Boingo Wireless CTO provides an update on CBRS, MulteFire

Derek Peterson, chief technology officer of Boingo Wireless, sees unlicensed and shared spectrum as a major opportunity for the telecom industry. The combination of CBRS and MulteFire allows for new entrants into the cellular market and better serves key use cases particularly in the internet of things space.

“Our industry is making some changes,” Peterson said during an interview with RCR Wireless News at Mobile World Congress. “We have licensed spectrum, we have unlicensed spectrum and we’re adding now a shared spectrum. It’s a model that allows us to take advantage of everything that’s great in licensed and everything that’s great in unlicensed and really combine it together to bring better coverage.”

He’s referring to the 3.5 GHz Citizens Radio Broadband Service (CBRS), which the U.S. Federal Communications Commission is considering opening up to non-incumbent users via a three-tiered spectrum access system. The current big question is whether licenses will be assigned in increments of three years or 10 years and whether the licensure area will be based on U.S. Census tracts or larger Partial Economic Areas.

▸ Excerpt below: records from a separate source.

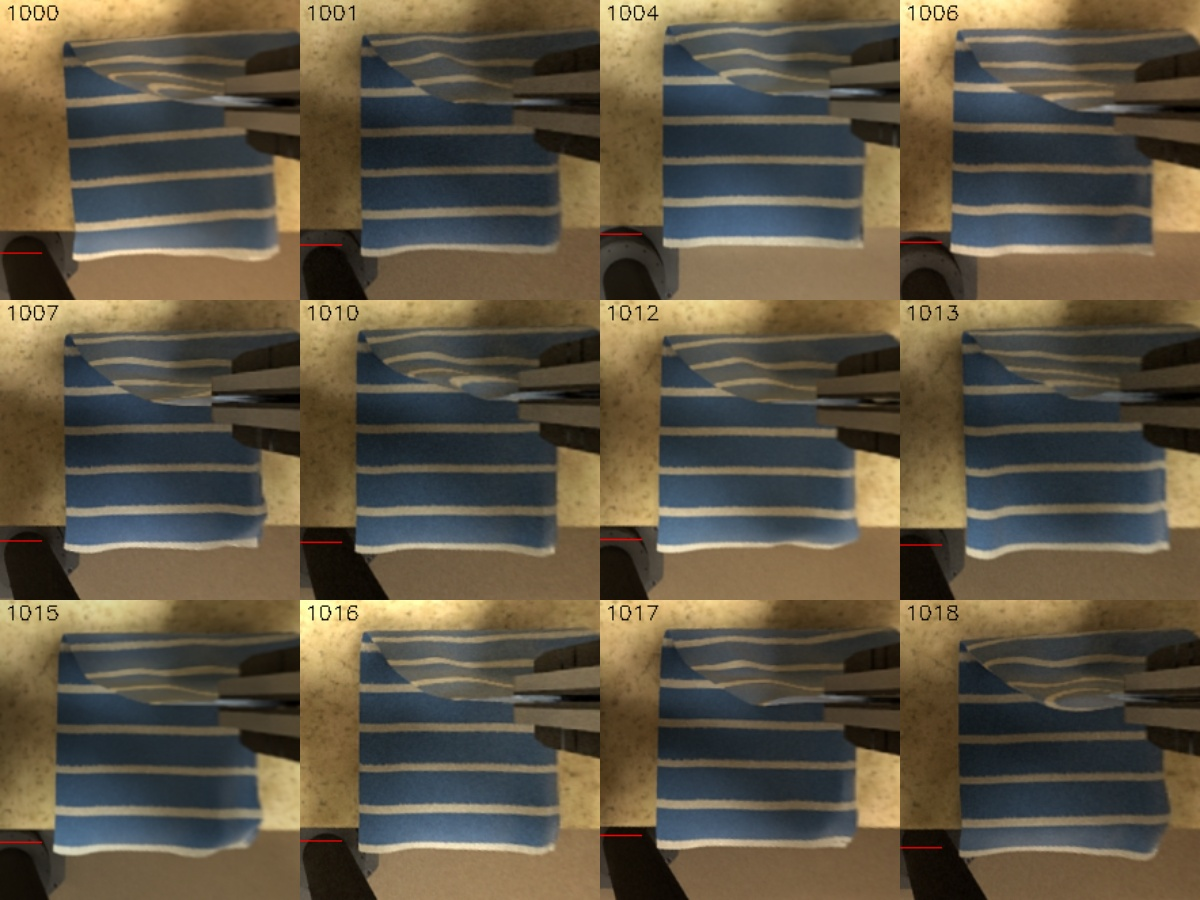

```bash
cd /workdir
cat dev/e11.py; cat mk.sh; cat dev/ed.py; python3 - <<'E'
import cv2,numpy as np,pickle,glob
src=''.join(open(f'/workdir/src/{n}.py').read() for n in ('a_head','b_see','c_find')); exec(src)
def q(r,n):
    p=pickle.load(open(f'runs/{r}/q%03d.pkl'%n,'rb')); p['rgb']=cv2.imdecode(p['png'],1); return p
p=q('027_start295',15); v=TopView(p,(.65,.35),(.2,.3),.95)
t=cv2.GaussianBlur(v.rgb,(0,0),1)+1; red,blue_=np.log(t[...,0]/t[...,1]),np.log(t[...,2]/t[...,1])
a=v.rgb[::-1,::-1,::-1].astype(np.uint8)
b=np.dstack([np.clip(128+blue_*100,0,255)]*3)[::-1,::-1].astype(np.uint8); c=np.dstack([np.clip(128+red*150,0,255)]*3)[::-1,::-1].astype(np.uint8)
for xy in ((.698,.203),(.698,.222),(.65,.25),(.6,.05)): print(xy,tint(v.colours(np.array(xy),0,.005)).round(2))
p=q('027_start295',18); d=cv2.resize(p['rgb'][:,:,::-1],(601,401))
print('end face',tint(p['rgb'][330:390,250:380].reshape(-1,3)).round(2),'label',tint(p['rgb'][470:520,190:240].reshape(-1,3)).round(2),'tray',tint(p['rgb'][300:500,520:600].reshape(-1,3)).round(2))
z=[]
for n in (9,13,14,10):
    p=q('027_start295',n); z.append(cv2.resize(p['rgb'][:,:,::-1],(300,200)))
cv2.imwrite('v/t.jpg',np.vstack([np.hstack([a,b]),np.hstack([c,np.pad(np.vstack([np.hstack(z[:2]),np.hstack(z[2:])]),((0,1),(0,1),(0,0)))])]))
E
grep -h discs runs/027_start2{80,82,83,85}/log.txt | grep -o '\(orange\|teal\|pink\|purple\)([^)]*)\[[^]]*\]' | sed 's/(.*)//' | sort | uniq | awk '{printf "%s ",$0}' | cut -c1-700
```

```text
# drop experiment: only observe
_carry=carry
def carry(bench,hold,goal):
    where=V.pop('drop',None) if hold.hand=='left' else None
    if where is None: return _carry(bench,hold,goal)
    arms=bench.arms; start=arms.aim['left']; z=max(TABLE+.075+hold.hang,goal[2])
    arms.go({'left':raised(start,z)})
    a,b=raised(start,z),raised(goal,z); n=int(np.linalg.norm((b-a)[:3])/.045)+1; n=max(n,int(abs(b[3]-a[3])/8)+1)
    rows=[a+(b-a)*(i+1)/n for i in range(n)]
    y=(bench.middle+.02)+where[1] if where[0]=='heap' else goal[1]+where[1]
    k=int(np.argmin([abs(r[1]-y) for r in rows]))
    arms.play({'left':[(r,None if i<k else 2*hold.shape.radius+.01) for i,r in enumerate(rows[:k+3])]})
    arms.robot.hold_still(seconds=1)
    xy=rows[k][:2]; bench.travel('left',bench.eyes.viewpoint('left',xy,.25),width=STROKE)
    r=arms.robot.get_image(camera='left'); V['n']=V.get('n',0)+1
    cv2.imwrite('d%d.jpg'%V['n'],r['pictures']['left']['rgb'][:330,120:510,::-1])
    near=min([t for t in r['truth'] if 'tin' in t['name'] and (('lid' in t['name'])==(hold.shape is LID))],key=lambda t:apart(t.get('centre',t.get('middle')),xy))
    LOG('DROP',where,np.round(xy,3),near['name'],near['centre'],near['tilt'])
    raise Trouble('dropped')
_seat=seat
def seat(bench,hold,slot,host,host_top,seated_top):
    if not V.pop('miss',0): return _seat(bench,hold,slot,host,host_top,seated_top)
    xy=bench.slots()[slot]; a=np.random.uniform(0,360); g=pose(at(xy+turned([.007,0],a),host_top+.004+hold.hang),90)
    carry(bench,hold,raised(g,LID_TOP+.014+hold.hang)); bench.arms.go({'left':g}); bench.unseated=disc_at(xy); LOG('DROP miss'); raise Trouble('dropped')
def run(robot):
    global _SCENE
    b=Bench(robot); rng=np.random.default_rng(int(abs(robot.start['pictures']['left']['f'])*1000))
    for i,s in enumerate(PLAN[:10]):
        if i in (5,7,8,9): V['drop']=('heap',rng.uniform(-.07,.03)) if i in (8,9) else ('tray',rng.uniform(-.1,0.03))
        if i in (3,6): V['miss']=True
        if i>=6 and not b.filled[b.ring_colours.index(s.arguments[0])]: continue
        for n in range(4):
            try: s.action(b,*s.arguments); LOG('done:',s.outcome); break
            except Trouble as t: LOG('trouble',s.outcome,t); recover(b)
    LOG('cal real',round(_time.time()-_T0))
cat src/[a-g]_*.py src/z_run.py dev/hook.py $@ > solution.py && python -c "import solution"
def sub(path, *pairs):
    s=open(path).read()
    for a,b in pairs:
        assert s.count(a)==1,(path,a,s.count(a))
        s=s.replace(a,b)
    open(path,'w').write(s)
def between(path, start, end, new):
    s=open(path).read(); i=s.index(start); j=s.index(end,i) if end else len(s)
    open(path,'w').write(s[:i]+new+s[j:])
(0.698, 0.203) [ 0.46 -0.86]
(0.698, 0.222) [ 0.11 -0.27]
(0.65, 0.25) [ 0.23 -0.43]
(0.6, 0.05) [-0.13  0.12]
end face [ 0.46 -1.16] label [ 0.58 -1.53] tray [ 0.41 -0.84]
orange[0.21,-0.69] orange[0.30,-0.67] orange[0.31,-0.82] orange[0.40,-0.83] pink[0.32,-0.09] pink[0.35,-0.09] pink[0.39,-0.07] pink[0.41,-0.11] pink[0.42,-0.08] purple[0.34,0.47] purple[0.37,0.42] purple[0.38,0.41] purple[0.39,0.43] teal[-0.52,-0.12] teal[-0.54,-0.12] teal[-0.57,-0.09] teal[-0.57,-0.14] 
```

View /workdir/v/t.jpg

“I think that there’s going to be a happy medium that’s going to come out,” Peterson said. “I think that the reality of 70,000-plus Census tract locations probably doesn’t make sense in certain markets…The PEA areas where they’re too small for large areas like Los Angeles where I’m from–it’s the whole area, the county of Los Angeles is a PEA. You’re going to have to split that up. There’s going to have to be some kind of compromise done there and I think the FCC is smart enough that I think they’ll recognize that and there’s be some compromise made.”

Click here to watch the full interview with Peterson. 

Peterson is also a major proponent of MulteFire, a technology that deploys LTE solely in unlicensed 5 GHz spectrum. The MulteFire Alliance has developed a 1.0 and 1.1 spec, the latter of which speaks to the IoT applications of cellular in only unlicensed.

“Both CBRS and MulteFire needs handsets, or you need devices,” Peterson said. “The path forward right now with the [MulteFire] 1.1 spec is an IoT path because that’s where we see devices becoming available sooner.” Nokia has announced a MulteFire small cell and has used as a demonstration the idea of using a private LTE network to track and management movements of shipping-related assets in a port environment.

“It’s a great use case and that’s what MulteFire 1.1 spec was focused on, bring that use case out,” Peterson said.